Halfway through the series, Marla, dissatisfied with only fighting bad guys, gets a job, and—shockingly, for the times—adopts the abandoned baby of her chief adversary, Erica, becoming a single mother. Tarpé Mills not only gave her readers a female character who defied all societal expectations and gender norms, she also gave the world the first depiction of a superhero who was a mom when positively portraying a single mother, one who had agency, was simply unheard of.

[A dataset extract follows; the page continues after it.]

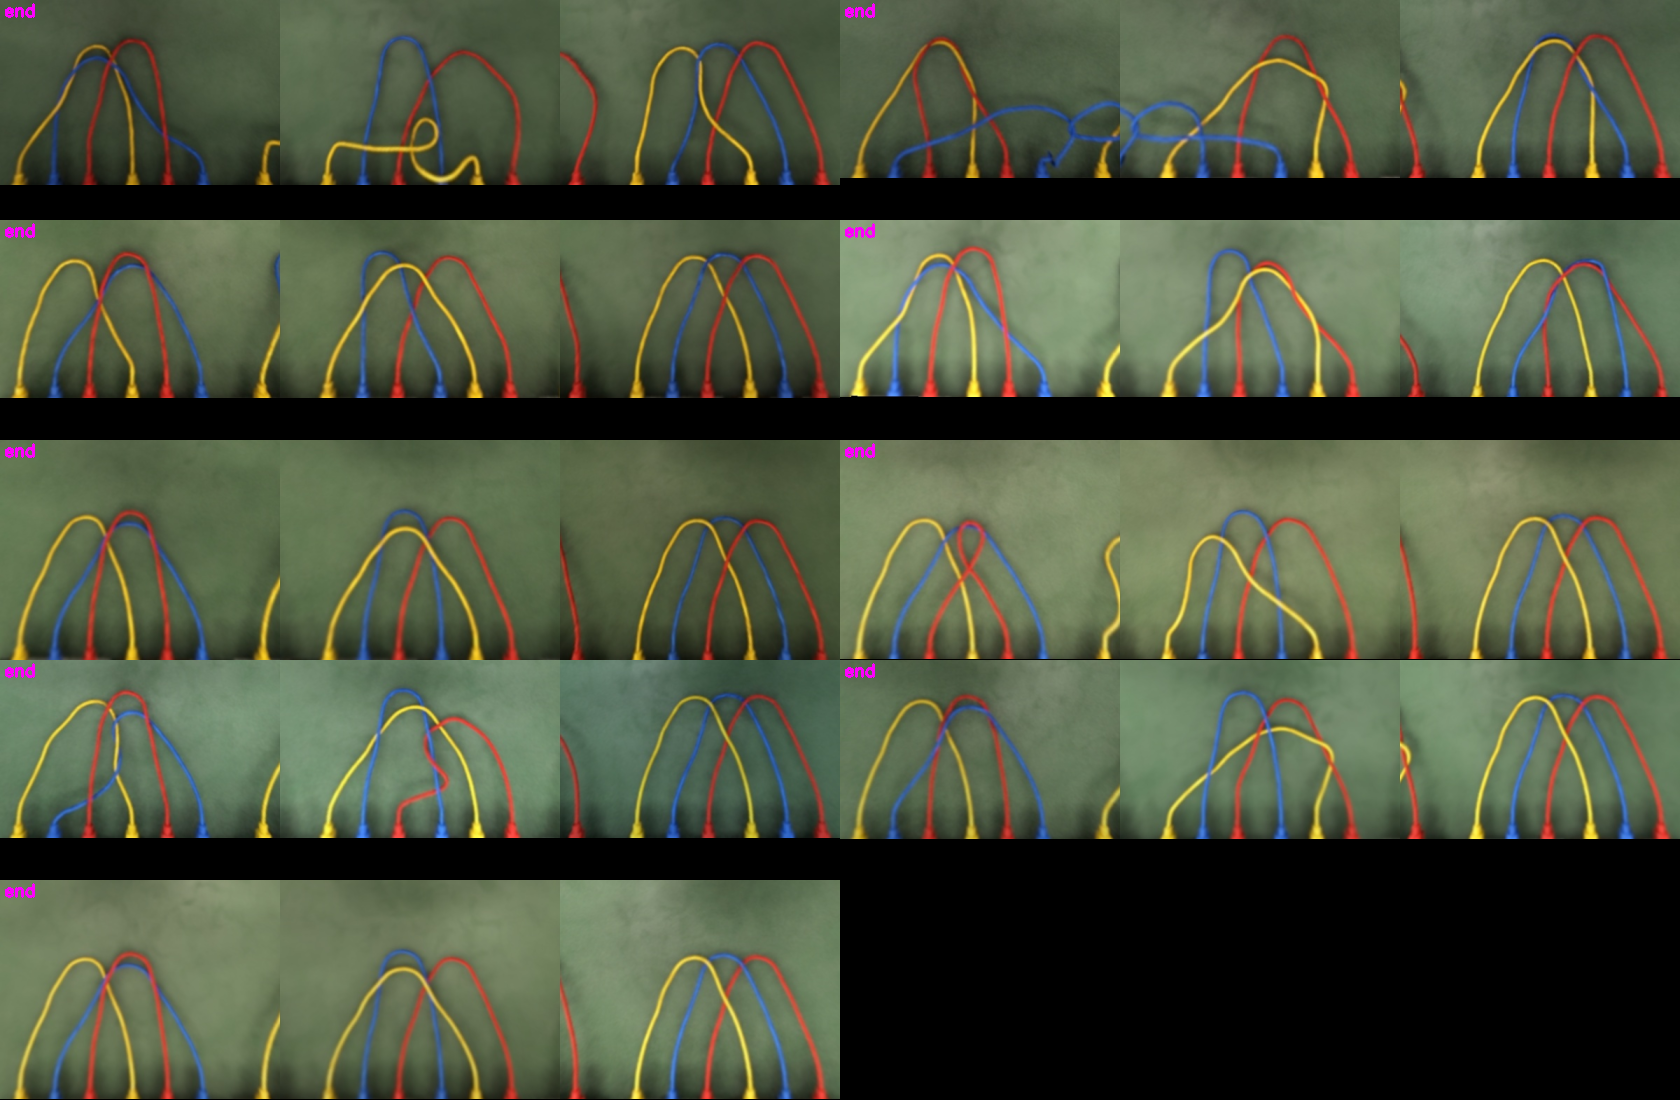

After the war, American women lost their jobs to returning servicemen (because duh, you’ve had your fun being strong and capable but get out of the way, the men are back), and the energy began to shift around how women should be portrayed in comics. One wouldn’t think comics would be so policed, but in conservative postwar America, the daddies—I mean men— in charge thought that comics were corrupting young minds and even began linking juvenile delinquency to the increasing number of unconventional comic-book heroines. By 1954, the Comics Code Authority was formed. To meet code approval, a comic couldn’t be lurid or excessively violent, and women were to be portrayed in traditional gender roles. It was in this climate that Miss Fury’s run came to an end. Couldn’t even let us have make-believe.
It’s such a shame that while Wonder Woman flourished, Miss Fury faded from memory and has little to no legacy. It ran for more than a decade, from 1941 to 1952, and was syndicated in one hundred different newspapers at the height of its wartime fame. Timely Comics (now Marvel) obtained the rights to reprint the strips in comic-book form and ran it as a series from 1942 to 1946, selling a million copies an issue.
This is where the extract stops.